The authors present their experience with conservative transmandibular lateral pharyngectomy used for access to oropharyngeal tumours of the buccal cavity. This study was conducted to evaluate both early results and later aesthetic and functional sequelae after a simplified operation using mini-plaques. This surgical route was used for 38 patients since 1985, including 9 for salvage operations. Surgical indications were tumours of the posterior wall of the pharynx (28), the posterior part of the tongue (8), the retromolar tigone (1), the intramaxillary commissure (2) and the pelvi-lingual region (2). Access via the mandibulotomy was always evaluated peroperatively on the basis of the cleavability of the periosteum of the medial mandibular table. Immediate follow-up was uneventful in 74% cases. Post-operative complications included two general decompensations due to the original lesion, four minor local complications (spontaneous by regressive non-unions) and four local complications requiring a second intervention (flap necrosis, 2; orostomy, 2). Five of the complications were directly related to the mandibulotomy, giving an overall rate of 13%; the rates for first intention and salvage surgery were 9% and 18% respectively. Functional capacity was considered excellent in 75% of the cases and the aesthetic results were good in 94%. The satisfactory post-operative course, the low rate of major complications both after first intention and salvage surgery, and the excellent functional and aesthetic results suggest that transmandibular bucco-pharyngectomy should be preferred whenever the state of the cancerous lesion does not require exeresis of the ramus.

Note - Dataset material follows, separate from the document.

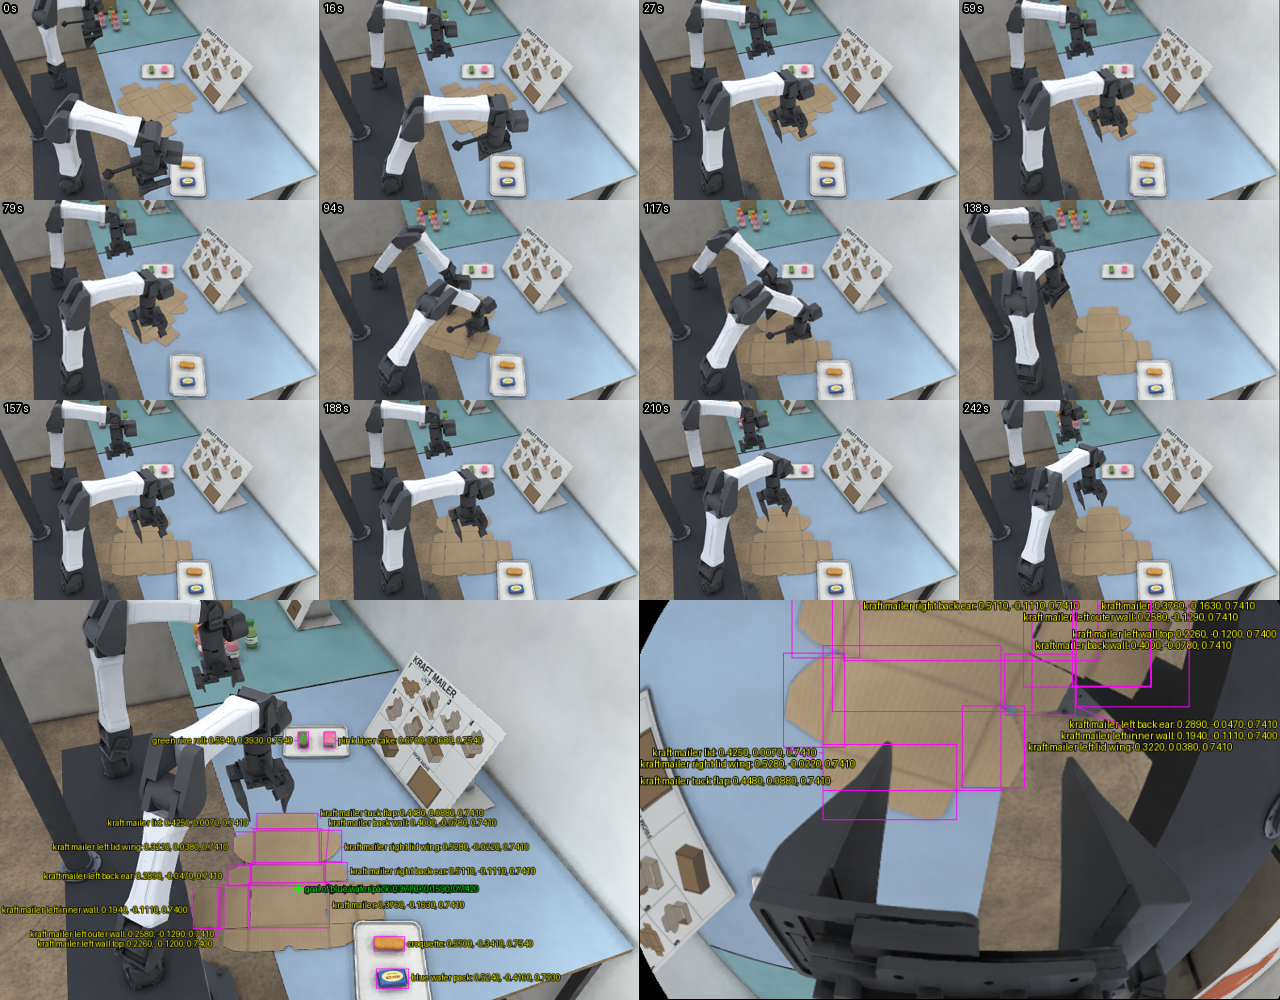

作者介绍了他们使用保守性经下颌骨外侧咽切除术治疗口腔口咽肿瘤的经验。本研究旨在评估使用微型钢板进行简化手术后的早期结果以及后期的美学和功能后遗症。自1985年以来,该手术路径用于38例患者,其中9例为挽救性手术。手术适应症包括咽后壁肿瘤(28例)、舌后部肿瘤(8例)、磨牙后三角区肿瘤(1例)、上颌内连合处肿瘤(2例)和会厌舌区肿瘤(2例)。术中总是根据下颌骨内侧骨膜的可分离性评估经下颌骨切开术的入路。74%的病例术后即时随访情况良好。术后并发症包括2例因原发病变导致的全身代偿失调、4例轻微局部并发症(自发消退性骨不连)和4例需要二次干预的局部并发症(皮瓣坏死2例;造口术2例)。其中5例并发症与下颌骨切开术直接相关,总体发生率为13%;一期手术和挽救性手术的发生率分别为9%和18%。75%的病例功能能力被认为优秀,94%的美学效果良好。术后过程令人满意,一期手术和挽救性手术后的严重并发症发生率低,以及优异的功能和美学效果表明,只要癌性病变状态不需要切除下颌支,经下颌骨颊咽切除术应作为首选。